I strain for a glance at the man, but the
heerth
surges forward, carrying me with it. The benches. I must.

The "enemy" hall is not the incorruptible
valhal
. Like my shield
,
it gave way to axe strokes, flames and the bite of wood-worms long ago. Little stands apart from the foundation stones. A few rotting benches remain, and the defenders cluster around them, back-to-back. They snarl at us, feral in their desire to protect them.

Oddr is beside me. In life he was one of our
baersarks
, our battle-mad warriors. His insanity was legendary. He would spark it by chewing his shield edge. Here, the shield has been chewed to fragments, and much of his hand as well.

"Heroes!" he croaks at me over the crunching of his hand. My father echoes the word in my mind. Oddr's face does not appear convinced by his own words. I don't have a chance to confirm this before the frenzy takes hold and he goes spinning into the melee, tossing bodies like rag-dolls with great sweeps of his battle hammer.

The
heerth
presses towards the benches, stomping the defenders underfoot. Something glints from the twirling heavens. It was probably lightning. No, it was too soft. Gentler. A shaft of wafting wheat. Groa's beautiful hair, falling from her neck to tickle my nose as I lay in her lap. Then there are wide eyes, a whispering voice, begging me, telling me that I don't have to . . .

Too fast. Too fast. The benches. I must. Stupid of course, the same thing happens every time.

Just as the defenders look as if they will finally give way before us, the signal about goes up from the
heerth
as if for the first time.

" 'Ware arrows!"

"Shields up!"

My arm is so tired. The exhaustion, like the pain, is a dull undercurrent.

The hail of fire lets the defenders regroup. It throws us back from the benches and the ruins of the hall, as it has a thousand times before. Ten thousand. Who can remember?

Sword in your hand lad! Glorious! Glorious!
Shut up, you fool.

My back fetches up against something hard. I turn and crane my neck to see a
valkyr
, motionless, one arm outstretched in warning or encouragement. Her glass eyes stare blankly over the throng. One marble breast is exposed. Lightning reflects off the hard surface of the areola.

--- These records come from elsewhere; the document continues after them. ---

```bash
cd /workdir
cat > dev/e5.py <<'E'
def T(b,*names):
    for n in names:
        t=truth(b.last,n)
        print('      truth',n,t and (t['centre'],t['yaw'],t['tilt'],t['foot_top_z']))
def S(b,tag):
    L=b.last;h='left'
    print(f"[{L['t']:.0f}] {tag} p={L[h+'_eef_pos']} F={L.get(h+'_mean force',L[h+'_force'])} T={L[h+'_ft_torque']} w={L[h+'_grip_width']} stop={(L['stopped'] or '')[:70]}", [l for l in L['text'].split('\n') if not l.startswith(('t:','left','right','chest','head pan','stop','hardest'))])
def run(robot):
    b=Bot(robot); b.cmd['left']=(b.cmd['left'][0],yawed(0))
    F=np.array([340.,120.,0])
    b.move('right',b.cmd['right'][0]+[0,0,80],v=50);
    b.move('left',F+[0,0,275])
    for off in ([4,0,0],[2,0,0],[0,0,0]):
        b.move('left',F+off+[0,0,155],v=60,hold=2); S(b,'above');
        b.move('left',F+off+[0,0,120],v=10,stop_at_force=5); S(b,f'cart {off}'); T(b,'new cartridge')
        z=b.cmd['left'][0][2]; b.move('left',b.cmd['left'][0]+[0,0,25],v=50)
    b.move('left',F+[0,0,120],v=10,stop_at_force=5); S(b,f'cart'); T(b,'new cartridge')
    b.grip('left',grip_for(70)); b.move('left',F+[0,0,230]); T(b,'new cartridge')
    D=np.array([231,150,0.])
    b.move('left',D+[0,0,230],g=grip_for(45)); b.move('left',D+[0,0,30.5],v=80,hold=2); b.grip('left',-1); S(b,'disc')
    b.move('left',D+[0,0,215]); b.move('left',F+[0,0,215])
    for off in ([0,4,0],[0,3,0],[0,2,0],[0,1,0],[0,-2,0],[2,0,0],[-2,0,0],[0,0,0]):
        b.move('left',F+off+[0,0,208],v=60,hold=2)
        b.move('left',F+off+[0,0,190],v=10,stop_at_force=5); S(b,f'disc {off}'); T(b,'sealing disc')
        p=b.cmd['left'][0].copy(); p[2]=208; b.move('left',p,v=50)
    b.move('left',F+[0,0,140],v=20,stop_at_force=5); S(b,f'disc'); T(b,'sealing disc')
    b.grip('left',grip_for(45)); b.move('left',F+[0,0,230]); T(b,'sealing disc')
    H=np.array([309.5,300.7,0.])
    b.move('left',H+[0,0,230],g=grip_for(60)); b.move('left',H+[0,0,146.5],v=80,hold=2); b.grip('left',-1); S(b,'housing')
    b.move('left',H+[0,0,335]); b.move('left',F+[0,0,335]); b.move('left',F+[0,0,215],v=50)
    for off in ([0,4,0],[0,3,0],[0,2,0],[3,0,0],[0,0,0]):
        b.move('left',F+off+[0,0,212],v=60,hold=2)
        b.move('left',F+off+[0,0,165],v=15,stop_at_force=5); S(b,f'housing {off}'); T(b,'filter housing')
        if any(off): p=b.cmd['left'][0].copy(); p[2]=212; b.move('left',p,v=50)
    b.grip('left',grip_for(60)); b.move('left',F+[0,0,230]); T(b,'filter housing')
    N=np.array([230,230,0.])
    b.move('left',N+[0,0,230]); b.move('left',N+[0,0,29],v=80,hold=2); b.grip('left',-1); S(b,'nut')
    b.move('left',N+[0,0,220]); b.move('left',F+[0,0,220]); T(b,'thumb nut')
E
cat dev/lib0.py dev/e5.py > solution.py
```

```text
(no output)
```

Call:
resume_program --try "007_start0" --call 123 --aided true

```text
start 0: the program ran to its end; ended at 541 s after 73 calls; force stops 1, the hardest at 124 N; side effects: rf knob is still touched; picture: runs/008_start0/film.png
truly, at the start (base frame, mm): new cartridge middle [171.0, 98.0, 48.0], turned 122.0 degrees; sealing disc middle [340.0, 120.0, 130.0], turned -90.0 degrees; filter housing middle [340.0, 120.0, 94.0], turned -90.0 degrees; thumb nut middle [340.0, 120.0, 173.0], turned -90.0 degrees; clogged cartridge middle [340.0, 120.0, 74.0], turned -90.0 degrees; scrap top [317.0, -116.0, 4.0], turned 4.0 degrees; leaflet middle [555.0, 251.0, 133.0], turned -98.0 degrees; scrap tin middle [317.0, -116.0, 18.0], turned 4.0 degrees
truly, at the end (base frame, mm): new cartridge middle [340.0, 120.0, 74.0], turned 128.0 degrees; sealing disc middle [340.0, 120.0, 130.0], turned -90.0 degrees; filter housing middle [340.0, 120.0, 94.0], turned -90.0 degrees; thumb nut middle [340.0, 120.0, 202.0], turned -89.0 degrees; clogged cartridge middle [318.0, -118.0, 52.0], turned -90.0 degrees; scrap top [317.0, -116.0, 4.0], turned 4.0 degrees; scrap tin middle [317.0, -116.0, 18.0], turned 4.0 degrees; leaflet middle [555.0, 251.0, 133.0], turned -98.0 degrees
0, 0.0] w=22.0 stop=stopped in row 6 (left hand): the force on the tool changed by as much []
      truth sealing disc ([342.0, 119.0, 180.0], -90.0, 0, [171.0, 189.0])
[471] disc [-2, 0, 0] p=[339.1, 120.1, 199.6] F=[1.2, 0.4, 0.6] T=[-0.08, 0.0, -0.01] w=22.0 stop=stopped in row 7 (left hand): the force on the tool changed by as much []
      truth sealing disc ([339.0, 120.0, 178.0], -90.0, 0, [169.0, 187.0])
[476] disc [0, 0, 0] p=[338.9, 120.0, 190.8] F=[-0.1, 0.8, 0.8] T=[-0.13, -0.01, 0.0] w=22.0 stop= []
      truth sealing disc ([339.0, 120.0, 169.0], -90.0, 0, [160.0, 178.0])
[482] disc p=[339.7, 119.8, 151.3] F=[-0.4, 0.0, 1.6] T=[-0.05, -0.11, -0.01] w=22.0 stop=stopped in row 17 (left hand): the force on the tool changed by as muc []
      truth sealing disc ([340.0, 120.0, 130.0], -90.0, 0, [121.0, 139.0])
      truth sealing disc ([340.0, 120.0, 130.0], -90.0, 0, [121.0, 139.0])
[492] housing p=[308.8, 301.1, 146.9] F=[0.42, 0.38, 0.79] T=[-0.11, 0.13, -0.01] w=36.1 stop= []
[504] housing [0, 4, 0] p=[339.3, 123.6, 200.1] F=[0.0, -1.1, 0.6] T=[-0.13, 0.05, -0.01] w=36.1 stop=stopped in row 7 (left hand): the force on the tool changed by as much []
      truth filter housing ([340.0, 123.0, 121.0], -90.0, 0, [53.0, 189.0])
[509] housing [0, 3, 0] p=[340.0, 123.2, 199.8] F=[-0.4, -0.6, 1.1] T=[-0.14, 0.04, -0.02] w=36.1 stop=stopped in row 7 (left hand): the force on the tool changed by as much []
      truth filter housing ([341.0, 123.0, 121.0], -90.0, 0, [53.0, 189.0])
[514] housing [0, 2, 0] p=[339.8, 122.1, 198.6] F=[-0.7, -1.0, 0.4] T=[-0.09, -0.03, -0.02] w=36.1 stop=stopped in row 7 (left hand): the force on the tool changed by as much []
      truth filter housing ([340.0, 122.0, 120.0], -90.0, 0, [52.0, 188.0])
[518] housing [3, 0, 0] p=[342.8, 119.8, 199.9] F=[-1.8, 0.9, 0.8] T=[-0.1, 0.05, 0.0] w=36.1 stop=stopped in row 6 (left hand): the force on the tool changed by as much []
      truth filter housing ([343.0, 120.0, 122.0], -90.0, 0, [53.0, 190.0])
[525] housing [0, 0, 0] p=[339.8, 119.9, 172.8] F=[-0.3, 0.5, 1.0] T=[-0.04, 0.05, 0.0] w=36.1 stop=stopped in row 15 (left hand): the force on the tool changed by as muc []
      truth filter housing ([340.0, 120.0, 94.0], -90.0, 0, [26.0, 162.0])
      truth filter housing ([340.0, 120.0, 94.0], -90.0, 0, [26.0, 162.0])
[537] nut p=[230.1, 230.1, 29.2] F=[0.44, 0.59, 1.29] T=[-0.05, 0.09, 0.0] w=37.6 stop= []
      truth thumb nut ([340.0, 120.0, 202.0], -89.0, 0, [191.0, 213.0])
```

I stare up at her. "What do you want from us?" I shriek.

She does not reply. She doesn't have to. I can feel her like a tremor in my head. We fight because it amuses them. It is not for us to know why.

"It must end! When does it end?" But I already know the answer. It will end when they decide it should.

Until then, we fight like the heroes we are.

My father's voice explodes across my thoughts.
Hero! Back into it! The fray!
I stand and stare up at the
valkyr
. My father's voice repeats, more loudly this time.

Wide, mad eyes in my mind. The eyes of a Greek, a man of Mikkelgard. My nose fills with the stench of burning flesh. Something is different. The pain is no longer a background noise. It is genuine. Sharp, driving in my skull. Unpleasant, but a change.